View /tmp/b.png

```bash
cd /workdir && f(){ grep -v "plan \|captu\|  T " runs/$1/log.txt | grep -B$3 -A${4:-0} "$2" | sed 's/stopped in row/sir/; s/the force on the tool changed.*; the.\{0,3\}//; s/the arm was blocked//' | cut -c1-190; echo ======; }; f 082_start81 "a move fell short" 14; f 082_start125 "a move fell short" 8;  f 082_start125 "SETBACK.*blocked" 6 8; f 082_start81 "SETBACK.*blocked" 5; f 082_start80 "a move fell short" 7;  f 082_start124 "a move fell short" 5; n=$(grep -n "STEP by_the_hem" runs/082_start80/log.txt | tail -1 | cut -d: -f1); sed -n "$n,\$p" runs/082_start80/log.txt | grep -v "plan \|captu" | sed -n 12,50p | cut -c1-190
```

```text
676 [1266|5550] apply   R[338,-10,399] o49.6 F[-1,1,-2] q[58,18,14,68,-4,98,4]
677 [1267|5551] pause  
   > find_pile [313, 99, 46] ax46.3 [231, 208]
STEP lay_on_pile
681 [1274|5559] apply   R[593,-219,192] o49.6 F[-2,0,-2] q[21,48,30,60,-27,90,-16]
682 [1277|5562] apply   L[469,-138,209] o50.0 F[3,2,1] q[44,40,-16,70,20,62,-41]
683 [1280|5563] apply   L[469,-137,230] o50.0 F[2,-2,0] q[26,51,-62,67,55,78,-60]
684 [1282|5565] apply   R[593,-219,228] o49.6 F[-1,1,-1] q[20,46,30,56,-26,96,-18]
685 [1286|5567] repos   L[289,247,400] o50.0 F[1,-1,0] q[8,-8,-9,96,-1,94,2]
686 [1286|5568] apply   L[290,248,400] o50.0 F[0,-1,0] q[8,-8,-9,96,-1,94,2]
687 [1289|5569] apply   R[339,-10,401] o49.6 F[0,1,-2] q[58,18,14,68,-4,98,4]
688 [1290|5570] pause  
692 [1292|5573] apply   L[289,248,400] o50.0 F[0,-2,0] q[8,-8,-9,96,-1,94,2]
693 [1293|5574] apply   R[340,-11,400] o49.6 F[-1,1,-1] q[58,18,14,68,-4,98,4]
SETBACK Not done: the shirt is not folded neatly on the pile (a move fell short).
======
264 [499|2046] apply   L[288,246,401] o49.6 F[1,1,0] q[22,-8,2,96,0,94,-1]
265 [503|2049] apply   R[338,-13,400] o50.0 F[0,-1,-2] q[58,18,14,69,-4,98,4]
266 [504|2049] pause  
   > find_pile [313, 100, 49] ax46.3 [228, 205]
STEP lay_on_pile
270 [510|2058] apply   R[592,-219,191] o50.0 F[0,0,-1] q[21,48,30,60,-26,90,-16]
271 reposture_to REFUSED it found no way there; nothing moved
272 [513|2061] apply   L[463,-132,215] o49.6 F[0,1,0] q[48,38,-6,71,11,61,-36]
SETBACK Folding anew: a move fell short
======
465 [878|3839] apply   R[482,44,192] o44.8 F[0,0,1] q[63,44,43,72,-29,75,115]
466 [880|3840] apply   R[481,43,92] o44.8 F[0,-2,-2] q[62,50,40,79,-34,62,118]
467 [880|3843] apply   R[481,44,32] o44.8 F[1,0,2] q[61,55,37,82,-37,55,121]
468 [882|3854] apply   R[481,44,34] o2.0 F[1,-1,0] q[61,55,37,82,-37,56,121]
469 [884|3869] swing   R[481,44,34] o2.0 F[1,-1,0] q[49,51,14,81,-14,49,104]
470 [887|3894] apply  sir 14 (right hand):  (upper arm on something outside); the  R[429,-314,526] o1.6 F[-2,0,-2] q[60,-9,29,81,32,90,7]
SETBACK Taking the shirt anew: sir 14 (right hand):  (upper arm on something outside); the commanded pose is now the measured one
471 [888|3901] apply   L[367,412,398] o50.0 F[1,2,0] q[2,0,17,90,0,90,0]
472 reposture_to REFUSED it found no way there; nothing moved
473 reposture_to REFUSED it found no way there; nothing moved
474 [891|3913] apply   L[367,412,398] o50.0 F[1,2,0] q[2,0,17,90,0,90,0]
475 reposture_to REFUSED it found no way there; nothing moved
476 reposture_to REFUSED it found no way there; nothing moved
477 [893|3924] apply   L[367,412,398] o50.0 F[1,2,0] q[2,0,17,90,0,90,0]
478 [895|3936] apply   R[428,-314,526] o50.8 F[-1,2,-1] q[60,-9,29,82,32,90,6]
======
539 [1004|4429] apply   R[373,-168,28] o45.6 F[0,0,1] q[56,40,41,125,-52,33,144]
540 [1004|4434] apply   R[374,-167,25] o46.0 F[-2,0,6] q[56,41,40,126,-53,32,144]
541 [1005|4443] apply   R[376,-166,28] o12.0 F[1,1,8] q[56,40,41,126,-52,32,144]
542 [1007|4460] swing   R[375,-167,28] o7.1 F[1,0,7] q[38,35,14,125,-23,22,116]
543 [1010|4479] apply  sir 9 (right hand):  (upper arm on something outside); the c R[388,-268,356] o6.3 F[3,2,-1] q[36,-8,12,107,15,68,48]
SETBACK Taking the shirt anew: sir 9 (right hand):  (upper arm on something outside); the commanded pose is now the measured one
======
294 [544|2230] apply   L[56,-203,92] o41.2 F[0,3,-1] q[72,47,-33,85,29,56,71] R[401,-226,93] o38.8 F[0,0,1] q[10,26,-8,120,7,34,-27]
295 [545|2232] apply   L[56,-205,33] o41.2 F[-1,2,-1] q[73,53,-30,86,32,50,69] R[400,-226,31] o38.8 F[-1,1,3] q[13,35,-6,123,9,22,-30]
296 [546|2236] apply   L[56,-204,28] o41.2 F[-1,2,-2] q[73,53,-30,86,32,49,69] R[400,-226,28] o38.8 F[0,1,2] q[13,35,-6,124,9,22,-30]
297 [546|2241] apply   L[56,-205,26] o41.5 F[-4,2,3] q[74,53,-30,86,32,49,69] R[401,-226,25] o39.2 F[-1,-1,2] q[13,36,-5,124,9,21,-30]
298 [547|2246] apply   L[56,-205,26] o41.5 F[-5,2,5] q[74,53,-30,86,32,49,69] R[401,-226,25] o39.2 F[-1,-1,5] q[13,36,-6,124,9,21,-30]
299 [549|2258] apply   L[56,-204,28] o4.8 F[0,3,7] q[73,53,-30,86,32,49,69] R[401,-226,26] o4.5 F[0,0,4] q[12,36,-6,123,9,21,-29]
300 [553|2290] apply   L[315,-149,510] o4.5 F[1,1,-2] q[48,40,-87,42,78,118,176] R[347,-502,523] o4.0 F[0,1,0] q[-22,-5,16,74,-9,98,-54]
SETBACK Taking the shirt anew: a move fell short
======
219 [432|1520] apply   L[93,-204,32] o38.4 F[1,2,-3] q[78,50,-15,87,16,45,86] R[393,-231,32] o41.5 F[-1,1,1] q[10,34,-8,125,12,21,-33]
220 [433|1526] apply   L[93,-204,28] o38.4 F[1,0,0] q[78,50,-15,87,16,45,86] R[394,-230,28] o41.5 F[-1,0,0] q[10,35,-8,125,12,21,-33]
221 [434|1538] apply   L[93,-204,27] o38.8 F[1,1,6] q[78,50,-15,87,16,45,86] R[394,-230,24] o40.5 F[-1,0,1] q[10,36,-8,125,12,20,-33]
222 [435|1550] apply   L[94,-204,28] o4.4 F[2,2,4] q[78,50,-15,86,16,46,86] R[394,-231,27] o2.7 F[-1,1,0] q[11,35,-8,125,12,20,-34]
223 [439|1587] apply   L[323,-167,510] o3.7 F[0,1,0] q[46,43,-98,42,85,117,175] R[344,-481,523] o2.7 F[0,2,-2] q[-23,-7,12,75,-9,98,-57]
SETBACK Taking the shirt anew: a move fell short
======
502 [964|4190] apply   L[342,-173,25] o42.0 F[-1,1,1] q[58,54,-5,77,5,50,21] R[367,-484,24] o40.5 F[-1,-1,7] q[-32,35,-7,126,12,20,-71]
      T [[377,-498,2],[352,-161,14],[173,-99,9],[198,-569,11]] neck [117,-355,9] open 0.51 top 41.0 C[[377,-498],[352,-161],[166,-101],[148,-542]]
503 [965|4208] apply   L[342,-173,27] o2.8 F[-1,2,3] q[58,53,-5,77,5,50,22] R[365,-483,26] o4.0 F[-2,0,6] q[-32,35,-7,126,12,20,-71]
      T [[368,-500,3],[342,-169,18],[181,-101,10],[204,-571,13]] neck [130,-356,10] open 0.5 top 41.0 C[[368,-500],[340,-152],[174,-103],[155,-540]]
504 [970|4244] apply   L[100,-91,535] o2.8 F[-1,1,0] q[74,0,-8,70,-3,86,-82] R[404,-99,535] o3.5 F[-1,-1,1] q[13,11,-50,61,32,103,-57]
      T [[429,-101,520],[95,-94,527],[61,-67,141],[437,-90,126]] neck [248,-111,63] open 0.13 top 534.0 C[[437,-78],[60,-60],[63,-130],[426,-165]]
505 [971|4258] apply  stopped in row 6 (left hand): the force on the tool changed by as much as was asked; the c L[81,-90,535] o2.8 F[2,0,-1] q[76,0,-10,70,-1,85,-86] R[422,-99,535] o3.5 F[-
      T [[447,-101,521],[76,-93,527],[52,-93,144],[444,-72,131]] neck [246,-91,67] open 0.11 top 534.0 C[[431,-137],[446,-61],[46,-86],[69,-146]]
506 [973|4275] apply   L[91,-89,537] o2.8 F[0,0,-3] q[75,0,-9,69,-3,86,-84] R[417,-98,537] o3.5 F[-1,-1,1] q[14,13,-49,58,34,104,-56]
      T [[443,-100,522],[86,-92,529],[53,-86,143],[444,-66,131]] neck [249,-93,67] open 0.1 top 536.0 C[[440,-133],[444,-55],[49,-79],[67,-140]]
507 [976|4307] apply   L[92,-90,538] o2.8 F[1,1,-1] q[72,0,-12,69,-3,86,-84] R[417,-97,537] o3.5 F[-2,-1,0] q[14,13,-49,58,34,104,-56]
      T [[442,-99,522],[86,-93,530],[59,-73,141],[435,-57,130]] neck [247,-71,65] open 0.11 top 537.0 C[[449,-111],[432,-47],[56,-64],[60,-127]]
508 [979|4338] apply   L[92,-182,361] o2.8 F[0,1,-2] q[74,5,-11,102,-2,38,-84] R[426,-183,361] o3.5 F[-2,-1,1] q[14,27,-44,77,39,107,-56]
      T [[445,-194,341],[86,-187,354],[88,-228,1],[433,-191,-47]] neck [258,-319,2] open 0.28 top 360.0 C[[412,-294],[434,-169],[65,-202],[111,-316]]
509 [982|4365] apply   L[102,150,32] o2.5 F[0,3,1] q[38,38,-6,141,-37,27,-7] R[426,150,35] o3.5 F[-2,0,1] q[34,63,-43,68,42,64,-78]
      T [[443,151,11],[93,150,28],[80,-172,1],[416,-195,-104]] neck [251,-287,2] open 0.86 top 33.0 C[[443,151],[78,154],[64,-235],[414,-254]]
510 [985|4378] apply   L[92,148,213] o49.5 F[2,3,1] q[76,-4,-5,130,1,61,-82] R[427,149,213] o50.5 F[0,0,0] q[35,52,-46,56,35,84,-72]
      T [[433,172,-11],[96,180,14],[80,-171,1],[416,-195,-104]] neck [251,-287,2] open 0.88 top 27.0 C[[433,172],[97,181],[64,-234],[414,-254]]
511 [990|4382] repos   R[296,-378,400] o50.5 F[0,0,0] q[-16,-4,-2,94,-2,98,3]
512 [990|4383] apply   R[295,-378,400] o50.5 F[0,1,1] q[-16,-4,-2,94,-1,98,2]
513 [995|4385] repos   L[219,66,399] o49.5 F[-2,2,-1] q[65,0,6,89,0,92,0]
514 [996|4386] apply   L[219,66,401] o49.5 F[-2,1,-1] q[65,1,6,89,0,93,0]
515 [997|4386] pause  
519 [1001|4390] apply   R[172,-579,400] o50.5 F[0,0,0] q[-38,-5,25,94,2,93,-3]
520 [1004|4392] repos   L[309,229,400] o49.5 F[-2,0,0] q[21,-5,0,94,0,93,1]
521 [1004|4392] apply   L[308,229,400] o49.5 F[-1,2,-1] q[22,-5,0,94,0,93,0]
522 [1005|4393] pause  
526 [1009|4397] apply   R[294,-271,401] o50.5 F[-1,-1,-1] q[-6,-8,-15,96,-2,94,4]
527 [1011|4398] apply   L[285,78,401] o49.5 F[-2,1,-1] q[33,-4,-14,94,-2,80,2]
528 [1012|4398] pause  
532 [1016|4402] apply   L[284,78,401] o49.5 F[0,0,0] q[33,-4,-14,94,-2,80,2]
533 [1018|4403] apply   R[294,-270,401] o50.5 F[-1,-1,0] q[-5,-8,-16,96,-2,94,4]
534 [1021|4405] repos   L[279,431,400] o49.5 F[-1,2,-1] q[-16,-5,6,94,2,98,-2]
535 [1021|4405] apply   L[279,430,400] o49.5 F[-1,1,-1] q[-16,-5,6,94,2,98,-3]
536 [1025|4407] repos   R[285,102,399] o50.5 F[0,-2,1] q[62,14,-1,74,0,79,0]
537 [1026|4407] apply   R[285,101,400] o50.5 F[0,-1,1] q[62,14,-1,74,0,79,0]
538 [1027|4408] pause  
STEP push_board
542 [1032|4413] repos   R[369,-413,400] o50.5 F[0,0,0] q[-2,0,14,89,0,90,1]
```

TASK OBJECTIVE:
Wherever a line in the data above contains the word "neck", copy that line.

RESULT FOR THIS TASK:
      T [[377,-498,2],[352,-161,14],[173,-99,9],[198,-569,11]] neck [117,-355,9] open 0.51 top 41.0 C[[377,-498],[352,-161],[166,-101],[148,-542]]
      T [[368,-500,3],[342,-169,18],[181,-101,10],[204,-571,13]] neck [130,-356,10] open 0.5 top 41.0 C[[368,-500],[340,-152],[174,-103],[155,-540]]
      T [[429,-101,520],[95,-94,527],[61,-67,141],[437,-90,126]] neck [248,-111,63] open 0.13 top 534.0 C[[437,-78],[60,-60],[63,-130],[426,-165]]
      T [[447,-101,521],[76,-93,527],[52,-93,144],[444,-72,131]] neck [246,-91,67] open 0.11 top 534.0 C[[431,-137],[446,-61],[46,-86],[69,-146]]
      T [[443,-100,522],[86,-92,529],[53,-86,143],[444,-66,131]] neck [249,-93,67] open 0.1 top 536.0 C[[440,-133],[444,-55],[49,-79],[67,-140]]
      T [[442,-99,522],[86,-93,530],[59,-73,141],[435,-57,130]] neck [247,-71,65] open 0.11 top 537.0 C[[449,-111],[432,-47],[56,-64],[60,-127]]
      T [[445,-194,341],[86,-187,354],[88,-228,1],[433,-191,-47]] neck [258,-319,2] open 0.28 top 360.0 C[[412,-294],[434,-169],[65,-202],[111,-316]]
      T [[443,151,11],[93,150,28],[80,-172,1],[416,-195,-104]] neck [251,-287,2] open 0.86 top 33.0 C[[443,151],[78,154],[64,-235],[414,-254]]
      T [[433,172,-11],[96,180,14],[80,-171,1],[416,-195,-104]] neck [251,-287,2] open 0.88 top 27.0 C[[433,172],[97,181],[64,-234],[414,-254]]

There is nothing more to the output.